Easter Vigil, 2011

- The empty tomb
This Easter Vigil, as I am sure you have realised, is a sacred drama in which we celebrate the triumph of Good over Evil, Light over Darkness. In this drama we have traced the story of our salvation. We have recalled how God intervened again and again in human history in order to make it possible that man should choose, freely choose, to reject evil and embrace good. Each of us knows that we are a curious admixture of darkness and light; it seems to be part of being human. Now, through the saving death and resurrection of Jesus Christ it is possible for all of us to reject the darkness of sin and embrace the light of goodness in this life with the result that we may be blessed by everlasting life with Christ in the presence of his Father. This was always the destiny for which God made us. Now it is an achievable reality once more.
Now that we have traced the history of our salvation we can look forward in the remainder of this Vigil to two further key moments:
The first will follow at the end of this homily. After his resurrection Jesus said to his disciples, ‘Go, ... make disciples of nations; baptise them in the name of the Father and of the Son and of the Holy Spirit, and teach them to observe all the commands I gave you’ (Matt 28.19). We will celebrate the Baptismal Liturgy. This year we are especially blessed because Tommy Foster will be baptised into the Body of Christ. We will be witnesses to this joyful moment in his life. Then each of us will recall our own baptism and we will renew our baptismal promises.
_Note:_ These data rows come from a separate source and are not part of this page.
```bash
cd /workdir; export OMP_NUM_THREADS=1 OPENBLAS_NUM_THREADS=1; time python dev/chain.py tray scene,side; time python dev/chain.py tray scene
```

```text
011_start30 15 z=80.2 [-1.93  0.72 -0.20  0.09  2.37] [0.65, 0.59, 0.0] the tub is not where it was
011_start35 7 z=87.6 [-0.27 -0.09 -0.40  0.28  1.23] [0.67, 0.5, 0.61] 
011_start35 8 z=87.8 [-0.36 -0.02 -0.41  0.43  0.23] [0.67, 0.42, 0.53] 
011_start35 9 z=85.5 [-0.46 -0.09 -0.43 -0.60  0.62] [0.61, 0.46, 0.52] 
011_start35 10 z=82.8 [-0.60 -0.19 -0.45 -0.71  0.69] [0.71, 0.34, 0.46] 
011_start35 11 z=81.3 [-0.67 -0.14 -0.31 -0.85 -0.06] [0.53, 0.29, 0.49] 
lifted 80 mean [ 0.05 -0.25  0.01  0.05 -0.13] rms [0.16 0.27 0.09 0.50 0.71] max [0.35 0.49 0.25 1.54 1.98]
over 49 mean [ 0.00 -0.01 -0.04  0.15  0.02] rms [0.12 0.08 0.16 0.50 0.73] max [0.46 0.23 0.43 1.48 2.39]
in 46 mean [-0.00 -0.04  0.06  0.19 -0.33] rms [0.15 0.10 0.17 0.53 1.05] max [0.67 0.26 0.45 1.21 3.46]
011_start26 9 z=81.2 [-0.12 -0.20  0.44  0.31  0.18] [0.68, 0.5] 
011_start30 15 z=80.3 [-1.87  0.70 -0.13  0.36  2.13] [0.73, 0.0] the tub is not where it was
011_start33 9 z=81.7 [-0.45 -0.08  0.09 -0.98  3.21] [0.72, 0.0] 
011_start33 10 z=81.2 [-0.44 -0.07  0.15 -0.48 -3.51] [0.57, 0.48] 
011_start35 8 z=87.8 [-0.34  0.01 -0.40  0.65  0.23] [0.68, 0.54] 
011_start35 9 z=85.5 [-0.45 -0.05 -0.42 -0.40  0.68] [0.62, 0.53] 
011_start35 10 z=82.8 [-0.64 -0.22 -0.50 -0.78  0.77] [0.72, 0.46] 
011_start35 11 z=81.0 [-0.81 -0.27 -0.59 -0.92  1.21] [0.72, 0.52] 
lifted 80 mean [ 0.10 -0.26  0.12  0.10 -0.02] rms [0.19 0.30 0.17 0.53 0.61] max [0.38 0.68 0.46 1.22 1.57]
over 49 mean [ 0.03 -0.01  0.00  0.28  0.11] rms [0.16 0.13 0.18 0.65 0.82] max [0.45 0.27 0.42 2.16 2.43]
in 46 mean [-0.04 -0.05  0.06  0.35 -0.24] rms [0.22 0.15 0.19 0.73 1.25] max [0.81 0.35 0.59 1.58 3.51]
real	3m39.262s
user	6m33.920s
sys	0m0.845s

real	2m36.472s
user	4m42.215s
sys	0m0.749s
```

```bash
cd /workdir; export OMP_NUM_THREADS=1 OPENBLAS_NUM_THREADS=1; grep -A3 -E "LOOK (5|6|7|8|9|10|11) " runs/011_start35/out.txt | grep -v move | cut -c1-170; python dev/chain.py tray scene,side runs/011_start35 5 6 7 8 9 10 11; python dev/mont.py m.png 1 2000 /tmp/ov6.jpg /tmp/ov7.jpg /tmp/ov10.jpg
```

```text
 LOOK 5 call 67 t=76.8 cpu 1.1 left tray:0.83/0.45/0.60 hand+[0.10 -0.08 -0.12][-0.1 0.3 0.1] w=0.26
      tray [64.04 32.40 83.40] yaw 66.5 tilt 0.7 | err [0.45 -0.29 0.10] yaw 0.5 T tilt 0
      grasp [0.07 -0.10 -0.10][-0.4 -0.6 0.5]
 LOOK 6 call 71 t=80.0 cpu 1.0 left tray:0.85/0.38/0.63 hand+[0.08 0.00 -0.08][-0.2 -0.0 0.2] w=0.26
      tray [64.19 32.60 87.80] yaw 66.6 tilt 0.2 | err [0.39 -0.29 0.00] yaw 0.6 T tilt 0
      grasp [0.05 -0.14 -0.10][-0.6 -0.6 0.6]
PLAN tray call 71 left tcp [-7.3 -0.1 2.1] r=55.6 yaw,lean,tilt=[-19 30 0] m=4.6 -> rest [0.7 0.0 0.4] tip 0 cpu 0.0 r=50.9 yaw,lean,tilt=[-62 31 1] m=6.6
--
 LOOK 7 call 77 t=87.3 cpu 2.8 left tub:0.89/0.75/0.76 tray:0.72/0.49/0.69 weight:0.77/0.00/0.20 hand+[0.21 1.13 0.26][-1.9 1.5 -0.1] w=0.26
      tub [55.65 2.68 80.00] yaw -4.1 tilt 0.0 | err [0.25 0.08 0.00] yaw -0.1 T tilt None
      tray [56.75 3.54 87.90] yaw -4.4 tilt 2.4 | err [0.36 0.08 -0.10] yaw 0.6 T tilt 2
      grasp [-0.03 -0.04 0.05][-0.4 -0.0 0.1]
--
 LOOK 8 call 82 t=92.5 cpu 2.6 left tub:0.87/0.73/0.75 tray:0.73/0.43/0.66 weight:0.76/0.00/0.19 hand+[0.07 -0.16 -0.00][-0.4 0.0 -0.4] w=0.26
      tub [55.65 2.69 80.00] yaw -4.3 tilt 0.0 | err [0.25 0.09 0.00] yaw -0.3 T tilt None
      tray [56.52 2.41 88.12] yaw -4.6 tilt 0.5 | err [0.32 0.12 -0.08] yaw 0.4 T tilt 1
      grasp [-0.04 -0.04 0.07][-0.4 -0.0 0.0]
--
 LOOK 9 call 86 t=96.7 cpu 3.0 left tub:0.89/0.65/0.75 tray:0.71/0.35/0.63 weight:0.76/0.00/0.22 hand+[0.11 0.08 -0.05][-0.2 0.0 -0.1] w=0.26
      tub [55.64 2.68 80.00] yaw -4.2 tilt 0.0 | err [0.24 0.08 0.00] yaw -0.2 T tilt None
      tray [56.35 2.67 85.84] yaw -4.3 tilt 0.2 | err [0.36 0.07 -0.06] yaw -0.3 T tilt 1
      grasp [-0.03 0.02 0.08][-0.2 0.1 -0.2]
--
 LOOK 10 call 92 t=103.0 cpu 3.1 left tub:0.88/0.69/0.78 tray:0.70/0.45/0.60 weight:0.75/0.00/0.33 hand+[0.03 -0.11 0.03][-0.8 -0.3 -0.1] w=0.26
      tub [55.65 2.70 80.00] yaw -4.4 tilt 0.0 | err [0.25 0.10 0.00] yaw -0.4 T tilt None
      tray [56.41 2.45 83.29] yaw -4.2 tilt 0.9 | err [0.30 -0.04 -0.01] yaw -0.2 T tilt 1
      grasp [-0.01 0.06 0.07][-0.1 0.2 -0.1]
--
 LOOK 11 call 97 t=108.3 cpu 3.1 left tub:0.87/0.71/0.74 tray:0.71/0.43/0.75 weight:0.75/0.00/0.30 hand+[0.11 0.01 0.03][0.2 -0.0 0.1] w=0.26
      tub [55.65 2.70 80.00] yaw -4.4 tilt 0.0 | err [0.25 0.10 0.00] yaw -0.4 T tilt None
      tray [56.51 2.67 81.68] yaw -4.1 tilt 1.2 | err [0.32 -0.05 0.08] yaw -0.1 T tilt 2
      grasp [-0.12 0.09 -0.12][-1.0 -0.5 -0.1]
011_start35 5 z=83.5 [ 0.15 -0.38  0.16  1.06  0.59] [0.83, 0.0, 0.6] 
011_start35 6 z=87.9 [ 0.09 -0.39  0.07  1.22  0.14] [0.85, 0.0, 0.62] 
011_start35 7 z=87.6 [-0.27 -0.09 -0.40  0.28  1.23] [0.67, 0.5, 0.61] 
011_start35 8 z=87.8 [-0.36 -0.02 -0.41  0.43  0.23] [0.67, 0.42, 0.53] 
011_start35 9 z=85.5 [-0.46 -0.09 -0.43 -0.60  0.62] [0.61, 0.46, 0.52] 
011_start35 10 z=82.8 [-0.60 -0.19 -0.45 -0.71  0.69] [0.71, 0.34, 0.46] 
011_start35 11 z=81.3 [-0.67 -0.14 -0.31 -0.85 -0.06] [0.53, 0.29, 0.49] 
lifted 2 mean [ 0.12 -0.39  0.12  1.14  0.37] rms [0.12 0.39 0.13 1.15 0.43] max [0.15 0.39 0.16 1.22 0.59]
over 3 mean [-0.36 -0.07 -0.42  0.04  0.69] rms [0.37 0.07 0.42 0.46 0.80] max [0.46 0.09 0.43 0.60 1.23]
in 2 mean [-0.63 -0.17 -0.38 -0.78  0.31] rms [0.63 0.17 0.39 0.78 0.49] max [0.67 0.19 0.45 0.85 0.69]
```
We will do this knowing that a Christian life lived to the full inevitably attracts other men and women into the life of the Risen Lord.
The second important moment follows a little later in our Vigil when we fulfil the command Jesus gave his disciples at the Last Supper, ‘Do this in memory of me’ (cf 1 Cor 11.25). When we eat the Body of the Lord and drink his Blood we share in the life of our Risen Lord and so are empowered to live the kind of life to which we vowed ourselves in our baptismal promises.
Dear Friends, the life to which we are vowing ourselves is a life of Faith. The reality we hold most dear; everlasting life in our heavenly homeland in the presence of God and his angels and saints; lies on the other side of the doorway formed by our human death. Because everlasting life is in the future, it is all too easy for us to be seduced by the promise of good things now away from a life of light and goodness into a lesser good, even, sometimes, into evil. None of us is exempt from temptation; all of us can fall into sin. It is for this reason that we need each other. We have been united by our common baptism, united by the life of Christ which is within each one of us, and which is renewed when we receive his Body and Blood in Holy Communion. If we share our lived experience of faith we are able to see Christ’s life growing within each other. We can encourage others in their life of faith and we, too, are encouraged to persevere in the Way we have embraced. I urge you, then, in the coming weeks and months to share your Christian life with others in order that together we may build up Christ’s Body on earth so that all mankind may come to know something of the richness of the life to which almighty God is calling them.